Their economic worries matched that of the city’s small army of waiters, bartenders and restaurant hosts who were laid off a few days ago. Many of those restaurant workers are also aspiring actors, but auditions and shoots are off the agenda as the TV and film industry screeched to a stop.

One of LA’s most prominent chefs, Nancy Silverton, announced that she was turning one of her restaurants on Melrose Avenue into a relief center for laid-off restaurant workers that would provide 300 high-quality meals every night for the next two weeks, paid for by the whiskey company Maker’s Mark, along with a variety of household essentials.

Up north in Sacramento, the first day of shelter-in-place felt like a weekend-come-early.

The clangs of the passing trolleys and beeps of the pedestrian walk signals echoed in the downtown area’s near-empty streets.

The typical steady flow of pedestrians had slowed to a trickle, with few still pacing the sidewalks with dogs and grocery bags. Parking, a precious commodity in California, was plentiful, with lines of meters blinking blankly next to swaths of spaces.

The Capitol Mall, usually buzzing with activity on a weekday, sat quiet and peaceful under blue skies, few cars and even fewer people passing by the state house.

Downtown Sacramento businesses generally heeded the governor’s advisories early on, with bars and brewpubs closing down earlier in the week. On Friday, some restaurants with their chairs stacked on top of their tables were open for take-out and delivery only. Some bars were completely dark, with gates pulled down and shuttered.

“Downtown is kind of a ghost town,” said Shane Nicolette, 27, a barista at Temple Coffee Roasters. “Over the last week, it’s been a progression of state workers and people who work downtown, figuring out how they can work from home. Now it’s kind of integrated into everything over here.”

On a typical weekday, Nicolette would serve up to 500 people. On Friday, he served 50.

“It’s been a struggle for everyone,” he said. “We’ve had to cut hours back, way back. And when you work for tips, it’s a huge impact going from a line out the door to one person every 10 minutes.”

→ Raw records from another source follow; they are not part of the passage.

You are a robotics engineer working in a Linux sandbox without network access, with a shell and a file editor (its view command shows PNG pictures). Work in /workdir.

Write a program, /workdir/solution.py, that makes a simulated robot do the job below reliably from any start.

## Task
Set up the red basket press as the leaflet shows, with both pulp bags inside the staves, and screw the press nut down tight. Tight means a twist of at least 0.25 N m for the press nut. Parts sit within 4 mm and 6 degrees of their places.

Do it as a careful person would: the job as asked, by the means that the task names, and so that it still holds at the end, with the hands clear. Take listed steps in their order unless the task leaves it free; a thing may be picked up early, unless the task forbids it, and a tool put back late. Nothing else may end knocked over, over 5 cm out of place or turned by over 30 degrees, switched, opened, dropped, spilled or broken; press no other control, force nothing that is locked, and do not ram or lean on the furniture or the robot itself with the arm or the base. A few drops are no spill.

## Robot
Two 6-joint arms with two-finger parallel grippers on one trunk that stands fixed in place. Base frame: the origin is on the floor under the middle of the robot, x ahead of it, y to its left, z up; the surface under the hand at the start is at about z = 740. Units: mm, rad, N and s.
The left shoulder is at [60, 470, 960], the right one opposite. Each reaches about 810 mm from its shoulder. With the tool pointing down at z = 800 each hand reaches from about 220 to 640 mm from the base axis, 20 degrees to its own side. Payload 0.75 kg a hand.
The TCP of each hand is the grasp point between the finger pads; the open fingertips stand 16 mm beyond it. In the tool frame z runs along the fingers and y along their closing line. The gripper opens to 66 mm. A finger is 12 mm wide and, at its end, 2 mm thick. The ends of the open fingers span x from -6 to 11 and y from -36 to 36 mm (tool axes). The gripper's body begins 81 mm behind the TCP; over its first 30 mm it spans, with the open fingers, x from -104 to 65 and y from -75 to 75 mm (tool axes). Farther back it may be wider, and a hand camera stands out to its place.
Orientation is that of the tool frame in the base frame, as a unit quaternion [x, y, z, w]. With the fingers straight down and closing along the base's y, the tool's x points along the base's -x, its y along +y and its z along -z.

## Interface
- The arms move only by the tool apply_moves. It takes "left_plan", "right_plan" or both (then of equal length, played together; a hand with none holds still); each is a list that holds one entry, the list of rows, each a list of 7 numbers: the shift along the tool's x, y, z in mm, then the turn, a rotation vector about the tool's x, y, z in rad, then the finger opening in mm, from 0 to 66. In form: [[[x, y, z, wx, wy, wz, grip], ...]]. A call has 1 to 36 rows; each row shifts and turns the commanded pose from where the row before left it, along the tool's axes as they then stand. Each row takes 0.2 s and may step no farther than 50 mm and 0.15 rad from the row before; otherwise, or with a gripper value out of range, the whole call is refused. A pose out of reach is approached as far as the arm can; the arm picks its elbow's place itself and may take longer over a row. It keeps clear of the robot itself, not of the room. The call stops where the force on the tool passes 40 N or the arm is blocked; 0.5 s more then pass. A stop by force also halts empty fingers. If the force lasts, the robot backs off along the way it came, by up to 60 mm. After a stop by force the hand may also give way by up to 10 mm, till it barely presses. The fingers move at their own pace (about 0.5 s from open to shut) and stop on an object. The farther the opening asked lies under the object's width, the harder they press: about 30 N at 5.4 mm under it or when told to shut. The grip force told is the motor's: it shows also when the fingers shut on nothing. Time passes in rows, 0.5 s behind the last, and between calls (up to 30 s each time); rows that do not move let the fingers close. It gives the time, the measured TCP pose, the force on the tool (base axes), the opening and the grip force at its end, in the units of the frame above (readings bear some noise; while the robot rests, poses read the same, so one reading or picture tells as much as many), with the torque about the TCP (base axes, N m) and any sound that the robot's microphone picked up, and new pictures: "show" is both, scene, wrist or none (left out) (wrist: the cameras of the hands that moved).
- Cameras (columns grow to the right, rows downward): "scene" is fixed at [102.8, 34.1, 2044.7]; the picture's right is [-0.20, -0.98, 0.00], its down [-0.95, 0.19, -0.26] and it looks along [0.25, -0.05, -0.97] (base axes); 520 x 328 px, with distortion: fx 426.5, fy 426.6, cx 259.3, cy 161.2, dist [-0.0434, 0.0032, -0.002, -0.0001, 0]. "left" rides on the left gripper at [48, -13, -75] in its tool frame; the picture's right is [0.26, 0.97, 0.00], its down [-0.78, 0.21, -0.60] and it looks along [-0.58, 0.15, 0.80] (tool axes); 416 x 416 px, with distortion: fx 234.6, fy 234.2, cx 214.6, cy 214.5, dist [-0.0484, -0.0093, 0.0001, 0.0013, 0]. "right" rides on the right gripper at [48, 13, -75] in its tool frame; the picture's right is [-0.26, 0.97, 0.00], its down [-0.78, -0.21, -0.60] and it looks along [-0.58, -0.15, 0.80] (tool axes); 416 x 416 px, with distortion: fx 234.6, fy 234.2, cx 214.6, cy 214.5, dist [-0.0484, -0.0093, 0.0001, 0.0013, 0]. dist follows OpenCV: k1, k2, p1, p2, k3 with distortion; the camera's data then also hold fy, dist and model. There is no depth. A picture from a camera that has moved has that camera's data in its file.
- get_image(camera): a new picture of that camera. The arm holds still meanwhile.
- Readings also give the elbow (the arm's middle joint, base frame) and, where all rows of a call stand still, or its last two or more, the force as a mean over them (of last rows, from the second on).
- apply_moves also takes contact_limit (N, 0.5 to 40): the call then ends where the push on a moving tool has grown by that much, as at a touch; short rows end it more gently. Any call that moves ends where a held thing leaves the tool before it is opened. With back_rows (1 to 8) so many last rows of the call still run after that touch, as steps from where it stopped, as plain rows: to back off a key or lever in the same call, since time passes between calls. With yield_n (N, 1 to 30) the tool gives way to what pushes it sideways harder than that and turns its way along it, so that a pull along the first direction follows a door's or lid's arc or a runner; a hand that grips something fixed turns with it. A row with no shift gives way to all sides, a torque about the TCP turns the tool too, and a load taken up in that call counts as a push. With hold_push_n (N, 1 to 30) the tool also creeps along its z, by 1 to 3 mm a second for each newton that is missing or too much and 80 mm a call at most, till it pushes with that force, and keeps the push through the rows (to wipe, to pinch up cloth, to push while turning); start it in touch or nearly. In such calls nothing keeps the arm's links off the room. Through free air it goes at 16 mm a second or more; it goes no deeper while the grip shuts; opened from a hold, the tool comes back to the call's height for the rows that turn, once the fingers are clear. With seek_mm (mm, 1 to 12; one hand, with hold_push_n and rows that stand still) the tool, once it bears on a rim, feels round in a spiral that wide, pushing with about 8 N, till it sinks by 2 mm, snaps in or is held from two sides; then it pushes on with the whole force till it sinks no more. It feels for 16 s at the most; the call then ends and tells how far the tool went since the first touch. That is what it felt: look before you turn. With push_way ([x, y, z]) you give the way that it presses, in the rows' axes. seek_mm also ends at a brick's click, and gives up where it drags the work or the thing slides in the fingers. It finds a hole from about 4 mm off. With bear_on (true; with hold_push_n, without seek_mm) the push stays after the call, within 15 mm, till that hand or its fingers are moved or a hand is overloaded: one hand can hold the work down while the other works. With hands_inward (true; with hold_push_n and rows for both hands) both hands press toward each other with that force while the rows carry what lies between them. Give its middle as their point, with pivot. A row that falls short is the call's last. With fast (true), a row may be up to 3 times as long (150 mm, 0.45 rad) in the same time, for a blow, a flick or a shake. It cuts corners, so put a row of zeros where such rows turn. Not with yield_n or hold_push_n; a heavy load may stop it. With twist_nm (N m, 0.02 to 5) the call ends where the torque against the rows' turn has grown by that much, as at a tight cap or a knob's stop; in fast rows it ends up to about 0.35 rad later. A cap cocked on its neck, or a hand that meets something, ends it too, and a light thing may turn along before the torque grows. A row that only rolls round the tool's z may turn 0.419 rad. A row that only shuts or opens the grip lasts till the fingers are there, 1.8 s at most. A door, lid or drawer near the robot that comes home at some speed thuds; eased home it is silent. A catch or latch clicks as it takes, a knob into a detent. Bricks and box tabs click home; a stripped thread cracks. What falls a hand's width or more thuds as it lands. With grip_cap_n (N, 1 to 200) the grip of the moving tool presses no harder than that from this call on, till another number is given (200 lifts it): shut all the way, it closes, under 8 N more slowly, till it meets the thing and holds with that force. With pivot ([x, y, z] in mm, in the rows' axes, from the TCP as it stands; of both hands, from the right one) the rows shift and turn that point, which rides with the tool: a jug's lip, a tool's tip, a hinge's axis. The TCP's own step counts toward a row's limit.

Other businesses downtown have already started letting their workers go. The manager on duty at Rodney’s Cigar and Liquor Store, who asked to be identified only as Bob, said he learned right after the governor issued his shelter-in-place order that he lost his other job working as a parking attendant at the downtown Marriott and Hyatt hotels.

“It’s been rough, really rough,” he said. “I got to find some place else, some place unaffected. We’re all looking for some place unaffected.”

The lack of business as usual downtown made the presence of Sacramento’s homeless population stand out in sharp contrast. None of the unhoused individuals approached by a reporter said they had heard from the city, county or state about coronavirus, or about washing their hands, nor had they received any hand sanitizer.

“I just know what I’ve been hearing from the past week out on the street from other people,” said Thomas Mitchell, 44. “I didn’t even know the coronavirus was here until it was already here.”

Mitchell has already suffered a stroke and a seizure while out on the streets, as well as the stomach flu. He’s not worried about getting coronavirus.

“I’ve been out here eight years,” he said. “I’ve already been sick. So be it.”